Suspend your disbelief. That's the first thing constitutional law expert Donald Scarinci tells the room of attorneys gathered at the New Jersey Law Center for a recent continuing legal education (CLE) seminar.

A few moments later, the two speakers sweep into the room. They are dressed in waistcoats, knee breeches and stockings, hair held back by ribbon at the napes of their necks. They greet each other with the congeniality of old friends—friends who have been through good and bad times, through the founding of a nation.

This is “John Adams, Thomas Jefferson and the American Dialogue.” Presented for the first time in July 2015, it is part of the popular form of 'historic interpreter' CLE seminars from the New Jersey Institute for Continuing Legal Education (NJICLE). The seminars feature actors in historic roles delivering first-person performances. Scarinci, a partner at Scarinci Hollenbeck, often serves as moderator.

In the last three years, NJICLE—the educational arm of the New Jersey State Bar Association—has presented a number of ripped-from-the-history-books luminaries, including Jefferson, Adams, Benjamin Franklin, John Marshall, James Madison and Theodore Roosevelt. On Feb. 16, Eleanor and Franklin Roosevelt will make their first trip to the Law Center for “Eleanor, Franklin and the Re-thinking of America.”

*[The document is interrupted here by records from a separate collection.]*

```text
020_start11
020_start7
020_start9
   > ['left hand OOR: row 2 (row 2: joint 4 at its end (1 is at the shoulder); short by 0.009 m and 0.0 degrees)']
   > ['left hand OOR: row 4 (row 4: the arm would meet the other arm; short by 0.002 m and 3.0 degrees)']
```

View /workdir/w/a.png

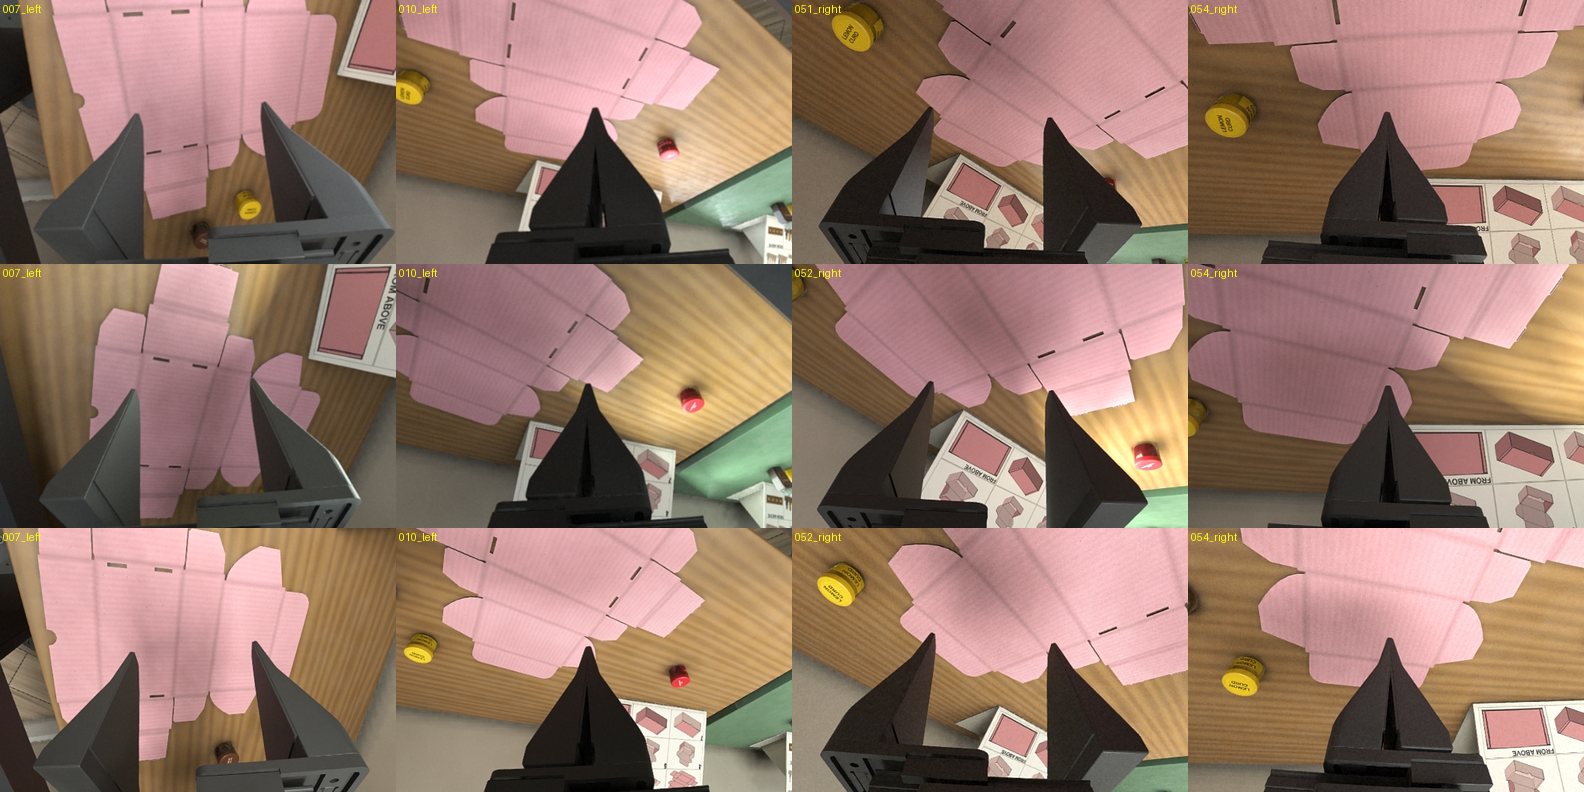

“We don't need to make educational seminars tedious and boring,” said Scarinci. “They can be entertaining, alive and fun.”

Scarinci said NJICLE staff approached him with the historic interpreter idea in 2015. He took to it immediately. “I love doing these things,” he said, noting he puts countless hours into creating the materials that accompany the programs and then rehearsing with the actors. “I give it the focus to be meaningful and instructive for lawyers.”

Often, history reveals patterns, themes and parallels to modern-day conflicts, Scarinci said. The programs also allow attorneys to gain insight into legal theory, ideas like strict constructionism and minimalism, and how they have been interpreted since America's earliest days.

“Instead of just reading about it in a judicial review, they're hearing the actual debate that went into Marbury v. Madison…it gives their understanding of the law a greater depth,” Scarinci said. “When they have a deeper understanding of the law, they can apply that in their handling of everyday cases.”

The seminars have become so popular that Scarinci and the actors have been invited to present CLE programs in other states. “We've taken the show on the road,” he said.

Steven Edenbo is the Philadelphia actor who has played Thomas Jefferson in all of the NJICLE programs that have featured that founding father. In fact, that's all Edenbo does; he travels the country playing Thomas Jefferson full time.

Working through the nonprofit American Historical Theatre, Edenbo has performed before a wide array of audiences, from middle-school students to visitors at historical sites to leadership presentations for corporate clients.

After 18 years of playing Jefferson, he says, he's learned that while specific content may vary, the same rules apply for all presentations, whether the audience members are eighth-graders, judges or lawyers: You can't tell people why they are supposed to care. You have to show them, to make the historical figures real and human.

“If we do our job, if we succeed, I hope they walk out with a feeling not only that these guys and women who are giants to us, these titans and sometimes villains, they're humans…If we do it right, they're no longer statues, they become colleagues,” he said.